After he’d shoved the creature free, Seb held his hand down to Bruke. “Come on, let’s get out of here.”
Chapter 47
The foyer of the large and ugly building looked as bland and uninspiring as its exterior. A vast space lit with bright white lights in the high ceiling. They shone so brightly, it took Seb a few seconds to blink the blind spots from his sight. They’d left the doors open behind them, the sun doing very little to temper the fierce glow from above.

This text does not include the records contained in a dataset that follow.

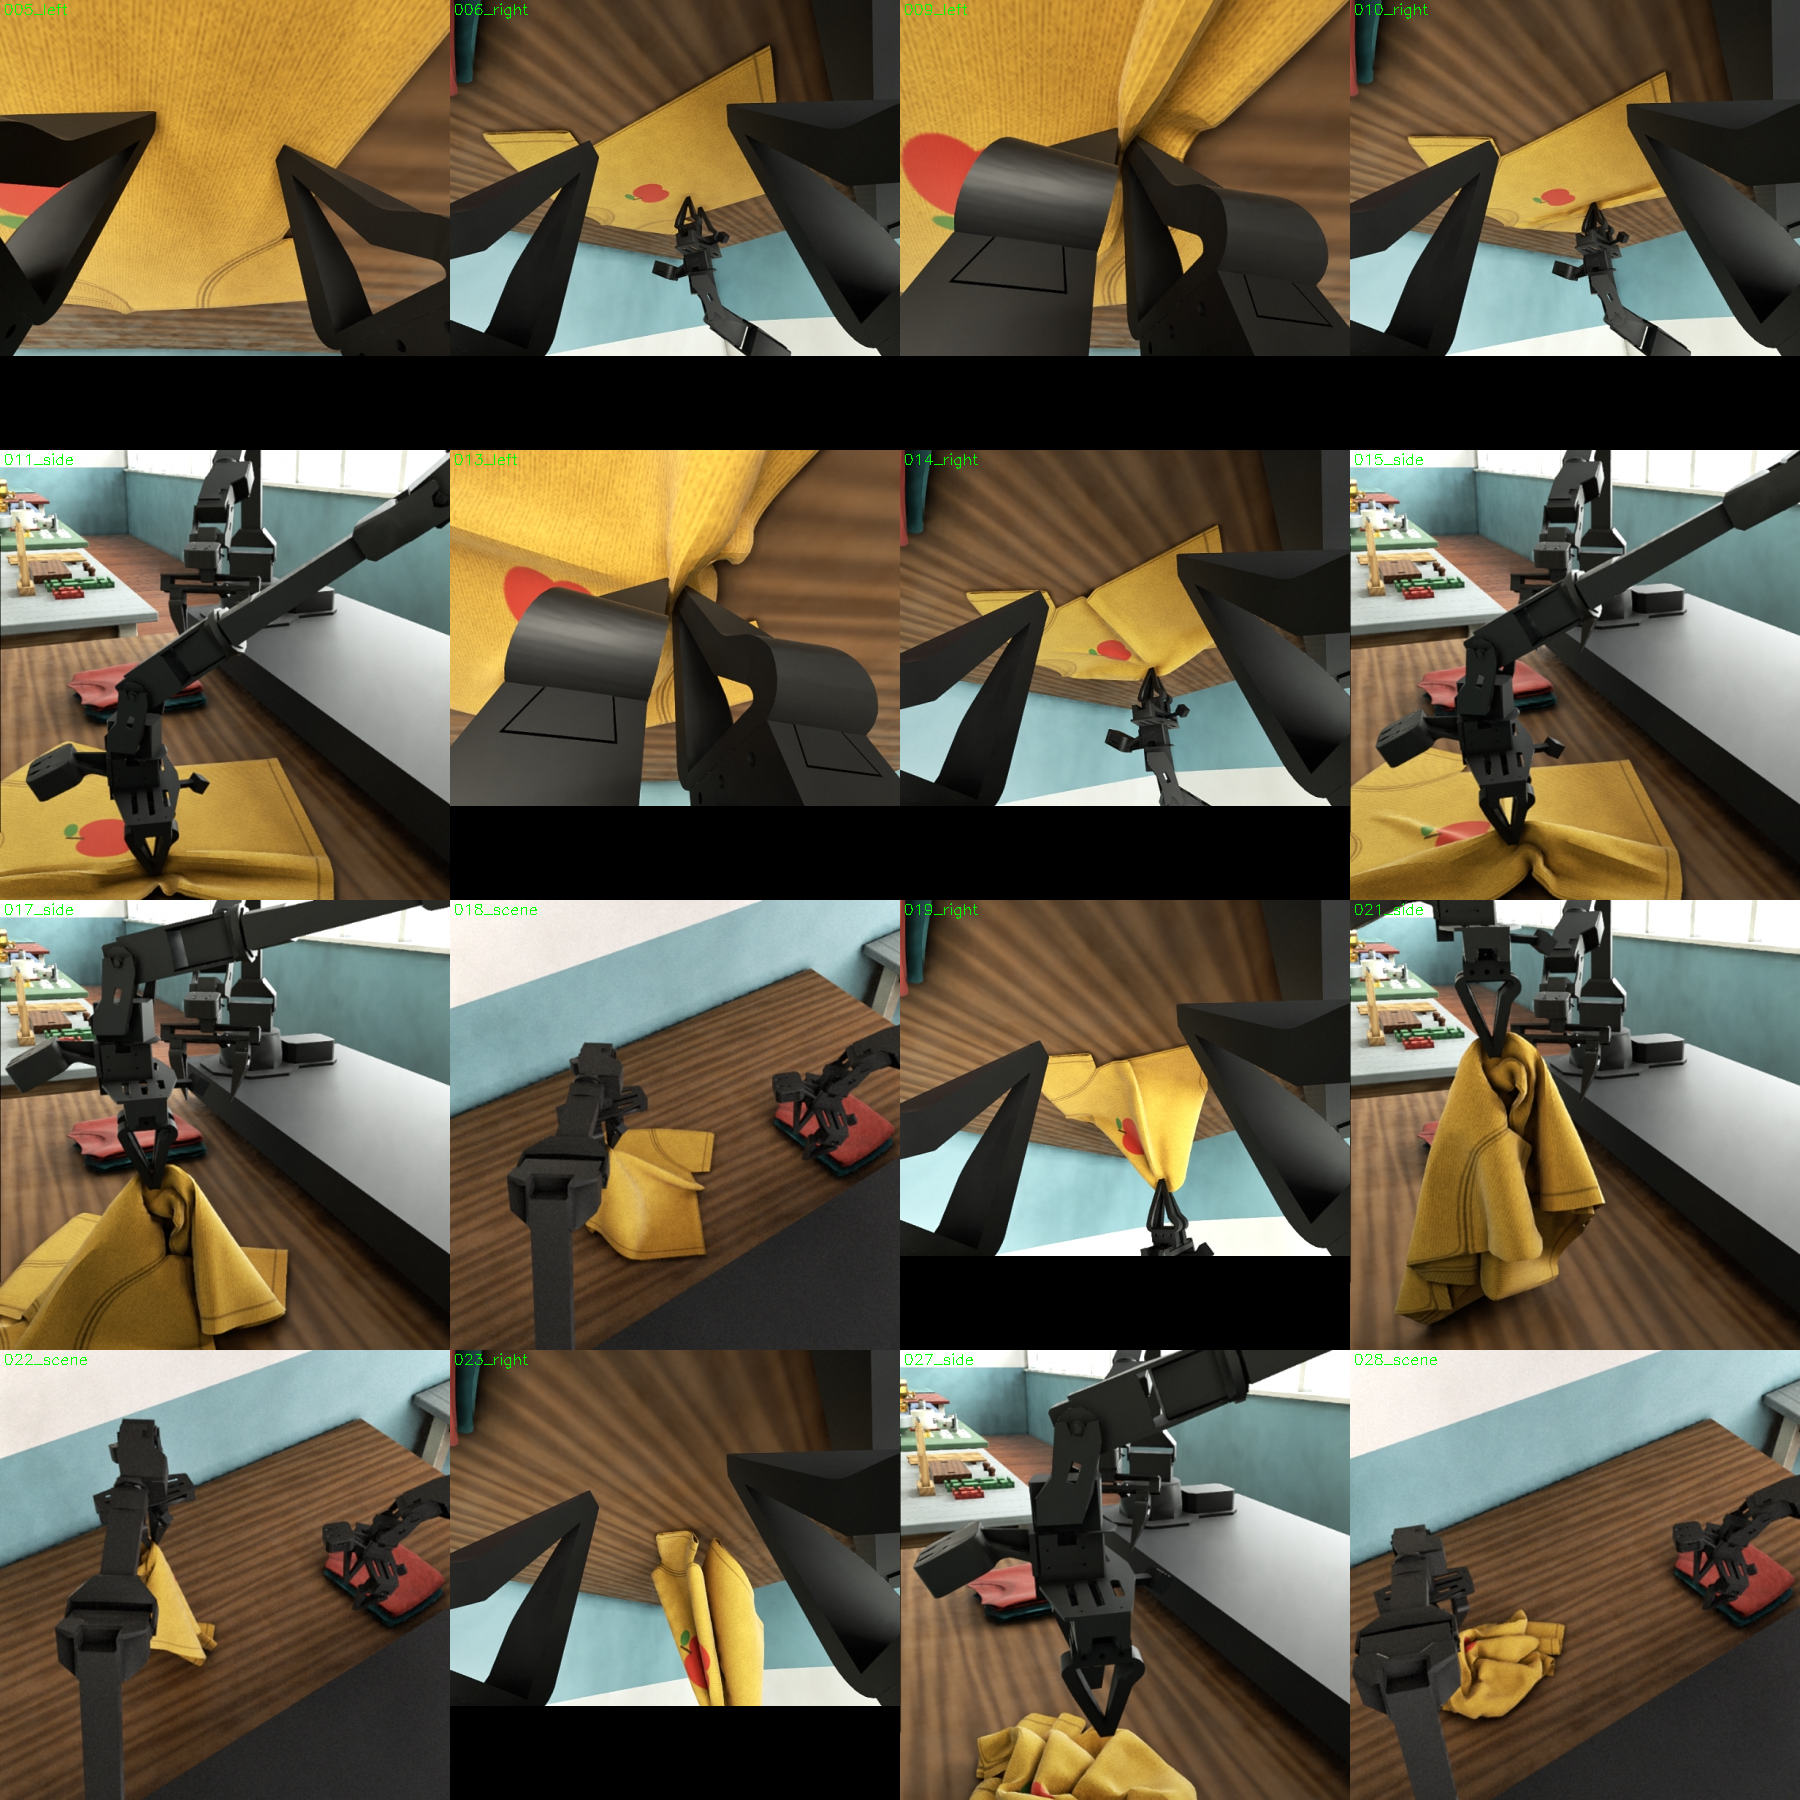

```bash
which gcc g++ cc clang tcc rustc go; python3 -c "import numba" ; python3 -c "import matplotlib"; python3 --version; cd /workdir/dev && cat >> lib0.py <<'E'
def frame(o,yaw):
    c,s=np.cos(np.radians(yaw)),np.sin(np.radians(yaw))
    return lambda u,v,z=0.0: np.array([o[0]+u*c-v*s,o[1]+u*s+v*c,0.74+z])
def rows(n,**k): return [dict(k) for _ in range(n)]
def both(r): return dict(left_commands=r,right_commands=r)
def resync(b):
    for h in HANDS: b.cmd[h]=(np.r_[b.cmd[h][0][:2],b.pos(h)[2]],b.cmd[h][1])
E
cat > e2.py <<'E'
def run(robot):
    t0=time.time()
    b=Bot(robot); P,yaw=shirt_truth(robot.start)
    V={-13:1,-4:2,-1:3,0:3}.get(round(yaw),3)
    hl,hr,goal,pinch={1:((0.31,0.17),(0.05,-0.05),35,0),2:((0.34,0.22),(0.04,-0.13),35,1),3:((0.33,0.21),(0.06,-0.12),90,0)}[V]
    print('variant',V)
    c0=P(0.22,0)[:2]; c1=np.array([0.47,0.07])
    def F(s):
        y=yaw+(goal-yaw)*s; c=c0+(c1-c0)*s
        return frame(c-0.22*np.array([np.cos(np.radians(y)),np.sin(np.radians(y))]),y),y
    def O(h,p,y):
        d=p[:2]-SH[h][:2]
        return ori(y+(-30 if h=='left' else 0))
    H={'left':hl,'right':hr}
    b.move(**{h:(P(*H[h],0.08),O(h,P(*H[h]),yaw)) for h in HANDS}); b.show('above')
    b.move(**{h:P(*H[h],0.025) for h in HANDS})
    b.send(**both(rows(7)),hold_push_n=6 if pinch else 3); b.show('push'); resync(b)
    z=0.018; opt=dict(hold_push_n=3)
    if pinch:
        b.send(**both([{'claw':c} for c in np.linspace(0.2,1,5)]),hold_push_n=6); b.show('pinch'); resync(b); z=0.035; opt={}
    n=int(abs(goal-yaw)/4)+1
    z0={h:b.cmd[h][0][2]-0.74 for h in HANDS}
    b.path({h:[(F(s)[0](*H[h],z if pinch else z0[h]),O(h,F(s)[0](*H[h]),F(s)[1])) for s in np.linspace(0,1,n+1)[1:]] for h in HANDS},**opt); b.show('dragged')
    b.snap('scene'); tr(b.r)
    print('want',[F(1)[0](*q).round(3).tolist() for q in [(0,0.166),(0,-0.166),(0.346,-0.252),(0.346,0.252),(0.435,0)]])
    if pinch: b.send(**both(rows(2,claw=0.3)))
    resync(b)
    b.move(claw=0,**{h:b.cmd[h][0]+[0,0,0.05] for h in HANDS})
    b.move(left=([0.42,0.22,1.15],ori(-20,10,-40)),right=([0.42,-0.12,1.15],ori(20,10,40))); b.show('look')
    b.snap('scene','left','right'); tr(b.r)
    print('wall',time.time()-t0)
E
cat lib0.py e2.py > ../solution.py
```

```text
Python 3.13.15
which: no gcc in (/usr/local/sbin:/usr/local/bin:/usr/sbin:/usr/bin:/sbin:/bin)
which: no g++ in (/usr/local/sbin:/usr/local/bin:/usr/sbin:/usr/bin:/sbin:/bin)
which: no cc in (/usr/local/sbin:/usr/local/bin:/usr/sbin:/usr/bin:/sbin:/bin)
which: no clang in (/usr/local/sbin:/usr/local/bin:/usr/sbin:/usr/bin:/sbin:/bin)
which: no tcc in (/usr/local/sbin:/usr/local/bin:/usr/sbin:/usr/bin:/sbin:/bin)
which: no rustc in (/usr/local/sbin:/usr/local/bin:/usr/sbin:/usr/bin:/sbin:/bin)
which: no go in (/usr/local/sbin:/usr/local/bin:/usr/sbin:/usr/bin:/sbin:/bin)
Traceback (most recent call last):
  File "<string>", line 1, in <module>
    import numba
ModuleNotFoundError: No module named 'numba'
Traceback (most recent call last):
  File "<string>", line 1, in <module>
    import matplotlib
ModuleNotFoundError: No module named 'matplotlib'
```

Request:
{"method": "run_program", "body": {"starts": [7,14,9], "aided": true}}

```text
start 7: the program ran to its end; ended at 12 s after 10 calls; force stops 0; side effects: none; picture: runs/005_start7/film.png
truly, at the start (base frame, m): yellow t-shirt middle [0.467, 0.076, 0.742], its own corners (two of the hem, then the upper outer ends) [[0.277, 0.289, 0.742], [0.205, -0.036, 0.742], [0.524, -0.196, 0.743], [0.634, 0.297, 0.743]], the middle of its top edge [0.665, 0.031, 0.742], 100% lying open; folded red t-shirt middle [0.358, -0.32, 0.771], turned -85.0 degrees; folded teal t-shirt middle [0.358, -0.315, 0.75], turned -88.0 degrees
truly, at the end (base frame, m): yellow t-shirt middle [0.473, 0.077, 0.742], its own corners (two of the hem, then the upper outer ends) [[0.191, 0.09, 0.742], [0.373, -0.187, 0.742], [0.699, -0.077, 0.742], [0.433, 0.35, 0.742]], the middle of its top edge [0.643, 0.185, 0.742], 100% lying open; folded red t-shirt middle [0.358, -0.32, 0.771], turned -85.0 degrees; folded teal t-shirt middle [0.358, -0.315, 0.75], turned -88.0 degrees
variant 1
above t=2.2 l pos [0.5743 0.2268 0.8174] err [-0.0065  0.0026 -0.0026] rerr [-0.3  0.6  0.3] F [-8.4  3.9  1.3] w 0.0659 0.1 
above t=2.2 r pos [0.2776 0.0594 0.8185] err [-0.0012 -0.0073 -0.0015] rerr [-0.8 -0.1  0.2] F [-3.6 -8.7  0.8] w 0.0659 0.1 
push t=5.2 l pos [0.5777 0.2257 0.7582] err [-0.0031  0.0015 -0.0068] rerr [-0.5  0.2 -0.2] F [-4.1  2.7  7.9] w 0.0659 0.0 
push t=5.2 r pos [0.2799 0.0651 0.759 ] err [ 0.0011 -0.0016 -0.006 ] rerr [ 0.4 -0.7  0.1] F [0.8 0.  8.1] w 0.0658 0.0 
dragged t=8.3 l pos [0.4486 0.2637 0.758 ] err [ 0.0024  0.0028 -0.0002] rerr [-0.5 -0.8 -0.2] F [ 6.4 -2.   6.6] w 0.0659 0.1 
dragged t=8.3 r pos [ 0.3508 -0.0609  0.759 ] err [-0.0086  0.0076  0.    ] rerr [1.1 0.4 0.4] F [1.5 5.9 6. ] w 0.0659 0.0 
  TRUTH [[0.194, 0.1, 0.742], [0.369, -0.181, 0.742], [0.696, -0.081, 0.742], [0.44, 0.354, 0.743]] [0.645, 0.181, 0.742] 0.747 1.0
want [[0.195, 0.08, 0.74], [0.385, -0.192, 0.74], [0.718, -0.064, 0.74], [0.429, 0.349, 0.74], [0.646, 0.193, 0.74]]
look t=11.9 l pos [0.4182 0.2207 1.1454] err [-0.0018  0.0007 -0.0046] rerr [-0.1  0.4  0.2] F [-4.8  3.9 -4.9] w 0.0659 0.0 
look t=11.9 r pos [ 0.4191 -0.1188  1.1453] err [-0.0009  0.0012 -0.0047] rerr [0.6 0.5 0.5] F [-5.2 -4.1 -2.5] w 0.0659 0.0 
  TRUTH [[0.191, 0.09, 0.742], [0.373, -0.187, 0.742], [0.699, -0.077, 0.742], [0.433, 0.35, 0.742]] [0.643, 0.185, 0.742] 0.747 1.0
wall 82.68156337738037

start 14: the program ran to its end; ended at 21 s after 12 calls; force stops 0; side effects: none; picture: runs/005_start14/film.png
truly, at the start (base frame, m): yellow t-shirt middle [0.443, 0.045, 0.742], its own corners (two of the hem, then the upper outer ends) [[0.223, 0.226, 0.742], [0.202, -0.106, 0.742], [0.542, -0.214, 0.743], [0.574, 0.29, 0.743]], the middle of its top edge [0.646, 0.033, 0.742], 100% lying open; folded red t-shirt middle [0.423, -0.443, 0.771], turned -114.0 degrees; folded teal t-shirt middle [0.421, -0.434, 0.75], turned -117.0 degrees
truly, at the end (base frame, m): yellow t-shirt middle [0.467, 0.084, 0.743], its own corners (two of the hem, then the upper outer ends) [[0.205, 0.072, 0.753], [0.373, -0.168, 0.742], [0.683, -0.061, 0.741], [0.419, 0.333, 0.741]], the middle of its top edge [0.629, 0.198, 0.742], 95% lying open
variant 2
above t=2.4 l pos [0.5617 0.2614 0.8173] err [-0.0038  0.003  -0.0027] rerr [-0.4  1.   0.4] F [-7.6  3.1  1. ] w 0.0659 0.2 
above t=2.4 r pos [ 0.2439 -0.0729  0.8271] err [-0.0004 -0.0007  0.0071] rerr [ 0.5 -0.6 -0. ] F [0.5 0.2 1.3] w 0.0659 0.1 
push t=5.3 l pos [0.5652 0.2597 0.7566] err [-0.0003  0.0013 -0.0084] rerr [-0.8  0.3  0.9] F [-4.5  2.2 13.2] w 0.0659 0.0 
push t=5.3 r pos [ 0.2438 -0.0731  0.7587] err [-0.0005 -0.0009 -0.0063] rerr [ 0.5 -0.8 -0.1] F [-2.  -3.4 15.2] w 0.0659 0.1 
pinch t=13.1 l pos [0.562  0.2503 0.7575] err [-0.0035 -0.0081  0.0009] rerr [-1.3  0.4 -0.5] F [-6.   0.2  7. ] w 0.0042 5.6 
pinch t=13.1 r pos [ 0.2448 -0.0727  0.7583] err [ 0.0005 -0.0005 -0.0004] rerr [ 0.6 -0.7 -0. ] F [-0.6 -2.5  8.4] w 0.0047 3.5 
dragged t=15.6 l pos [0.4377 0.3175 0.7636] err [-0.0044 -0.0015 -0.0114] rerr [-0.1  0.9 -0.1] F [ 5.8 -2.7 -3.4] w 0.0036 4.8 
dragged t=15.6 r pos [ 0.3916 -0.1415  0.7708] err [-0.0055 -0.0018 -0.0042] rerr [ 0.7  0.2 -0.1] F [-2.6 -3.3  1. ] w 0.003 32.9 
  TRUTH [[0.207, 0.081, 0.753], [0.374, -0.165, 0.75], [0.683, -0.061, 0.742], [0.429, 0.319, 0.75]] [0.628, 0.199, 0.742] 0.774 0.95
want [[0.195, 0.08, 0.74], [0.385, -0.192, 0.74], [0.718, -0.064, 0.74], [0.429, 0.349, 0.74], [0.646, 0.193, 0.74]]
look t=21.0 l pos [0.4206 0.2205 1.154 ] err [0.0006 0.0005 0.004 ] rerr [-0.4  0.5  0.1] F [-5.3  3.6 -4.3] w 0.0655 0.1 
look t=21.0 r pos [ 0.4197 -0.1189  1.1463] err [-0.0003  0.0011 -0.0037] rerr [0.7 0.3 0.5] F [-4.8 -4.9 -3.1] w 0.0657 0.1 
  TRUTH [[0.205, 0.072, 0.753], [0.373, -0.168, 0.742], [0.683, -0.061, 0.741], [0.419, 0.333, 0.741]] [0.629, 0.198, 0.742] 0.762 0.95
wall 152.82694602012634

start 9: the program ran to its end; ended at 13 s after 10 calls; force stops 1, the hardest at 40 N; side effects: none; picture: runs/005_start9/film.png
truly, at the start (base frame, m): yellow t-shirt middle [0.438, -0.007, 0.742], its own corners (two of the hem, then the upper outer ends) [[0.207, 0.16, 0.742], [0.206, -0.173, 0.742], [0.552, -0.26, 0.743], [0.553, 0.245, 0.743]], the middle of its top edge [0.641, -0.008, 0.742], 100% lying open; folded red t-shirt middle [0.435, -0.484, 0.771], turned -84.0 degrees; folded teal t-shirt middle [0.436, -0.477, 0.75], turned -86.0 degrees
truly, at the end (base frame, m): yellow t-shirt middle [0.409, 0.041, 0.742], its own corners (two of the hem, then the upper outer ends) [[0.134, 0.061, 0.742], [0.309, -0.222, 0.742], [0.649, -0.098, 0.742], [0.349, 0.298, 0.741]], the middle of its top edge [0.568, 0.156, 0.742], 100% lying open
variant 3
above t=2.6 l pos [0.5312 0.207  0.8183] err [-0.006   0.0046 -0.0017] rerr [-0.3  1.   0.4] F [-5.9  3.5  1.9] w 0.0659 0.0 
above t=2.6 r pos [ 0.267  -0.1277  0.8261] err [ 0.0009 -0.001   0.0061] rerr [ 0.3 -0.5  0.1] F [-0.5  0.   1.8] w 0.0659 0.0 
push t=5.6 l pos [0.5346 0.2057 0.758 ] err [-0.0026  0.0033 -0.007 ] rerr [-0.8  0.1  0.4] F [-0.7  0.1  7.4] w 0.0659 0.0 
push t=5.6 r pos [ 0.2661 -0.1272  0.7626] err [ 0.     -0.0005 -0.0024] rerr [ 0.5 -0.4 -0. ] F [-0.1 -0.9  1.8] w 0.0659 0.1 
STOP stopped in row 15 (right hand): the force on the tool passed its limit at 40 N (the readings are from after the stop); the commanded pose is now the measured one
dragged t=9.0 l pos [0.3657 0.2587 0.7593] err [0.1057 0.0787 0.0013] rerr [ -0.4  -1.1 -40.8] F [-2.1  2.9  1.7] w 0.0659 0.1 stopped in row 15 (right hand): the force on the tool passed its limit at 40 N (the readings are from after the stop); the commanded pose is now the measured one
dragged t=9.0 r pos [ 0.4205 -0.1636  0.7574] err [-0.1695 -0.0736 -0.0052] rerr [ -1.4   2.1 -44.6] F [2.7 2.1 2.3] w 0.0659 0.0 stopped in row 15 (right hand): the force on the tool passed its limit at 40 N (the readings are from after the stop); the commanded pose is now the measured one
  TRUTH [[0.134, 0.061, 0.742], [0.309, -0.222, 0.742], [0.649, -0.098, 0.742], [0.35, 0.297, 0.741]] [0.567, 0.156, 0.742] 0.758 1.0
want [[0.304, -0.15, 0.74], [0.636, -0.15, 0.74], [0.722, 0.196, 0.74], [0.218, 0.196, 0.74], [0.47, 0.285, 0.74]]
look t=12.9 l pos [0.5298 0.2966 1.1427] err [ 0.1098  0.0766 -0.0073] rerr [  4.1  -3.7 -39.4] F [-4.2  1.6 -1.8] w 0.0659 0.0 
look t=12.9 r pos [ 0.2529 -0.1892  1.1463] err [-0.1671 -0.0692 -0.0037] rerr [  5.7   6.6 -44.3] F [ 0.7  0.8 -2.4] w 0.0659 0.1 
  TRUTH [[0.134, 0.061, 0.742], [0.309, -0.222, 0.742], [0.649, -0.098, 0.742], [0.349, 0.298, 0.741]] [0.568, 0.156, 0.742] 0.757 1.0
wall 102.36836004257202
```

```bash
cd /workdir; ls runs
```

A wall in front of them cut off the rest of the complex and had a door nestled in it. The door looked more like a shutter. Made up from horizontal strips, it looked as if it should roll up to open, much like the doorway into Buster’s warehouse. The only other feature in the bland space was a pipe running up the right side of them.
The others waited. Apparently Seb should lead the way. He took the first step across the plain and hard floor, his boot heel sending a click across the empty space.
Just before he took his second step, a loud voice cut him short. Authoritative and hostile, it boomed through the room as if from a thousand invisible speakers. “What do you want?”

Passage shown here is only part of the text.